- Born: c. 1961 (age 64–65) Central Region, Uganda
- Citizenship: Uganda
- Education: Makerere University (Bachelor of Medicine and Bachelor of Surgery) (Master of Medicine in Pediatrics) Maastricht University (Master of Health Professions Education)
- Occupations: Pediatrician, researcher, academic
- Years active: 1990 – present
- Known for: Medical practice & research
- Title: Professor of pediatrics Makerere University School of Medicine

= Sarah Kiguli =

Ugandan pediatrician, academic

Sarah Kiguli is a Ugandan pediatrician, academic, and medical researcher. She is a professor and head of the Department of Pediatrics and Child Health at the Makerere University School of Medicine, a component of the Makerere University College of Health Sciences.
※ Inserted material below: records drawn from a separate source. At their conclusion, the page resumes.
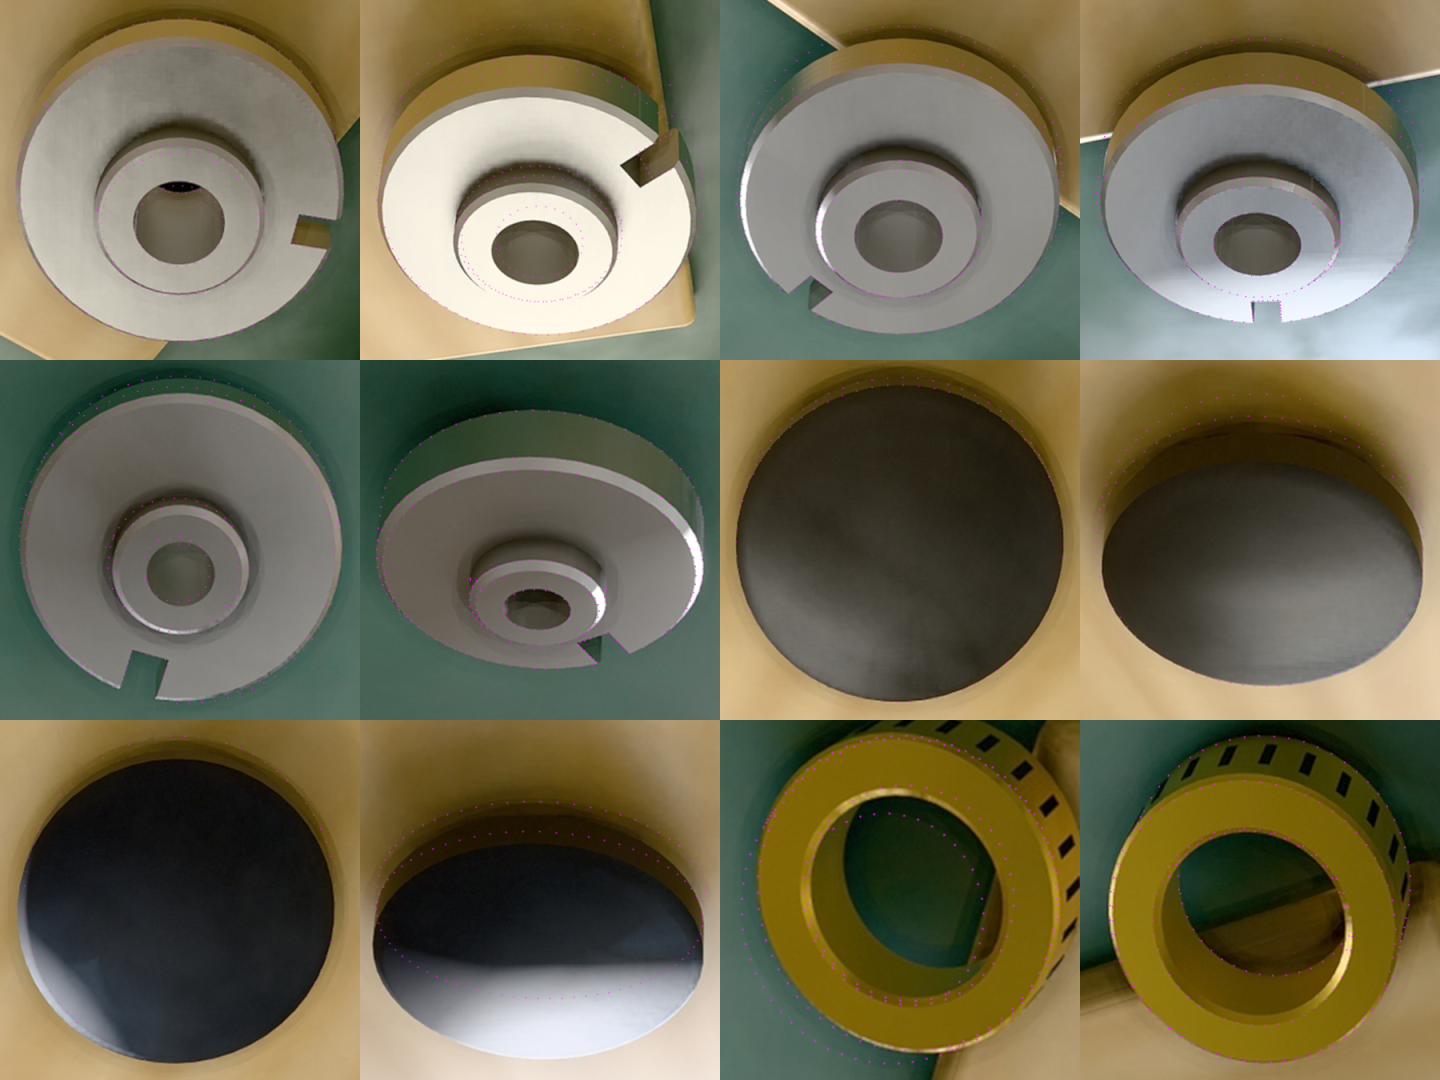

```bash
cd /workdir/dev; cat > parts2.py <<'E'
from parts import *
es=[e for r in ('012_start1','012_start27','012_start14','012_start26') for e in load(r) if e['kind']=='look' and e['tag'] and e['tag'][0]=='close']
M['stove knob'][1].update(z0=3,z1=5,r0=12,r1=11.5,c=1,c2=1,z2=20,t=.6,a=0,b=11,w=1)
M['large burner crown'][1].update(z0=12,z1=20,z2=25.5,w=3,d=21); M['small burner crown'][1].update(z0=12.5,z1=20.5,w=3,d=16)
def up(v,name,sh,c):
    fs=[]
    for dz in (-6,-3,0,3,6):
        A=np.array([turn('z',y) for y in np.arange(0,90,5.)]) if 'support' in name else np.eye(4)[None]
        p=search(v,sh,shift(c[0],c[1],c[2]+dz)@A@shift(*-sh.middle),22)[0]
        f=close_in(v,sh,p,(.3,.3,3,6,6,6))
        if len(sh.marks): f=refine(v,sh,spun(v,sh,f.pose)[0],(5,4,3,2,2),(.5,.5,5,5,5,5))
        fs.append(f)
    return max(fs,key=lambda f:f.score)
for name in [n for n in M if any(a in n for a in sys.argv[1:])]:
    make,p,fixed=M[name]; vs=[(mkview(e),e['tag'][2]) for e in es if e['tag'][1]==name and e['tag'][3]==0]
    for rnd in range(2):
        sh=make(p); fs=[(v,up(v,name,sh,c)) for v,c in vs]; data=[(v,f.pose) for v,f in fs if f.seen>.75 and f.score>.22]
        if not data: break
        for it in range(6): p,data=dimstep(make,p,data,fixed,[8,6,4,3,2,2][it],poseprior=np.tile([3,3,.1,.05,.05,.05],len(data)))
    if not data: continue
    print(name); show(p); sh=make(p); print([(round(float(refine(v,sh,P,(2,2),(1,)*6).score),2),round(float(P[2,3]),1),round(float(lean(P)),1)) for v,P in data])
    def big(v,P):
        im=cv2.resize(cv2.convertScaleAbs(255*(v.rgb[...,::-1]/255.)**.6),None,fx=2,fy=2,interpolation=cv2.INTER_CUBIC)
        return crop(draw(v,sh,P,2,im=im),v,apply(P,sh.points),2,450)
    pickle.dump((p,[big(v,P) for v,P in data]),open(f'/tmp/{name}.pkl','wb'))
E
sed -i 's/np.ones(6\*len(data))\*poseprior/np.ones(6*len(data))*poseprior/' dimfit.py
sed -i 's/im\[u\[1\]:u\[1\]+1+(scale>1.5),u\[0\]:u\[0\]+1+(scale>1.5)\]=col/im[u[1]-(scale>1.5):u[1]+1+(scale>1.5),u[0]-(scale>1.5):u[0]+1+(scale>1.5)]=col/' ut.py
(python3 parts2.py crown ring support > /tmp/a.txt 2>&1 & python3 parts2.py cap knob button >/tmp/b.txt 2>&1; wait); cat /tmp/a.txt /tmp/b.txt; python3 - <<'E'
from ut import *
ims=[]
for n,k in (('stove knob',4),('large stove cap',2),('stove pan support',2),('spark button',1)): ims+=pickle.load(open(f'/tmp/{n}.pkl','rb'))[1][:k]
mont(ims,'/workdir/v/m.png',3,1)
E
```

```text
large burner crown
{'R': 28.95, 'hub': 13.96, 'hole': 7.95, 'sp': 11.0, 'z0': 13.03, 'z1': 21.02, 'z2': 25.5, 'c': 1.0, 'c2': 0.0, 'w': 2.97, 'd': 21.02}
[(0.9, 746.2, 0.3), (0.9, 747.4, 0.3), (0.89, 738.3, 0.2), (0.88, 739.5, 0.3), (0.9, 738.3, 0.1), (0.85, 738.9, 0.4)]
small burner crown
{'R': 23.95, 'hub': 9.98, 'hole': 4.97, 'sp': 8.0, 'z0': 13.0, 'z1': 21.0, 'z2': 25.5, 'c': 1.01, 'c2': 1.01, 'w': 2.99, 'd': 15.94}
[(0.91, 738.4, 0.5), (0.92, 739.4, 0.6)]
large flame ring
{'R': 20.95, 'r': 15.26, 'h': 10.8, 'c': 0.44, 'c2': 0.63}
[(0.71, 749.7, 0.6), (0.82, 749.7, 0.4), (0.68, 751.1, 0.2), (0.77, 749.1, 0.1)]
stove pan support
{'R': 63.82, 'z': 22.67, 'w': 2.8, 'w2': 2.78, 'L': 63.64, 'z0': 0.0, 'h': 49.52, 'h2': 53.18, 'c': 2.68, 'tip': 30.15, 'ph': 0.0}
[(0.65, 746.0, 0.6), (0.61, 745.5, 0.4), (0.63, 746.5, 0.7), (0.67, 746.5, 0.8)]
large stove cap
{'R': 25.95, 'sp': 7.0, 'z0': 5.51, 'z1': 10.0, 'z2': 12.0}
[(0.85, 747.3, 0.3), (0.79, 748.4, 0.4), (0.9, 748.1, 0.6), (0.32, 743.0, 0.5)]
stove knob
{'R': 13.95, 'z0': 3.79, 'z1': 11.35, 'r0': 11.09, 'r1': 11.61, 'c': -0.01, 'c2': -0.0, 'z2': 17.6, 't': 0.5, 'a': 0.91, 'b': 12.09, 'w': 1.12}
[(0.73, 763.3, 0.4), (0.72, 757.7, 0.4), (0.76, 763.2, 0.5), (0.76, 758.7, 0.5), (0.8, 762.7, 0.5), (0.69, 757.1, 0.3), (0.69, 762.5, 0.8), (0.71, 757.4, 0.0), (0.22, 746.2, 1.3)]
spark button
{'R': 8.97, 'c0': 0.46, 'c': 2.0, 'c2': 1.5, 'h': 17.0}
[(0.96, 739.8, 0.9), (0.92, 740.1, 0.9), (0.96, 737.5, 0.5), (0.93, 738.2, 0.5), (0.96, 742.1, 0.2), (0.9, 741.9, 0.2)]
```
==Background and education==
She was born in the Central Region of Uganda, circa 1961. She attended Gayaza High School before entering Makerere University, graduating with a Bachelor of Medicine and Bachelor of Surgery. Her Master of Medicine in Pediatrics was also obtained from Makerere. Later, she obtained a Master of Health Professions Education degree from Maastricht University in the Netherlands.

==Career==
She interned at the Mulago National Referral Hospital (MNRH) after her first degree. She then worked as a medical officer at the same hospital for two more years before starting the three-year masters program.

Following her MMed studies, she continued to work in the Department of Pediatrics at MNRH and was appointed a lecturer at Makerere in the Department of Pediatrics and Child Health. At Makerere, she was appointed to the Education Committee of the Faculty of Medicine in 2000. She later became involved in the formulation of a new curriculum for the medical school.

Kiguli has published widely in peer publications, and maintains an active pediatric practice as part of her hospital and university appointments.

==Other responsibilities==
In her capacity as a professor of pediatrics at the Makerere University Medical School, within Makerere University College of Health Sciences, Kiguli serves as a senior consultant in pediatrics at the Mulago National Referral Hospital, the teaching hospital of the university.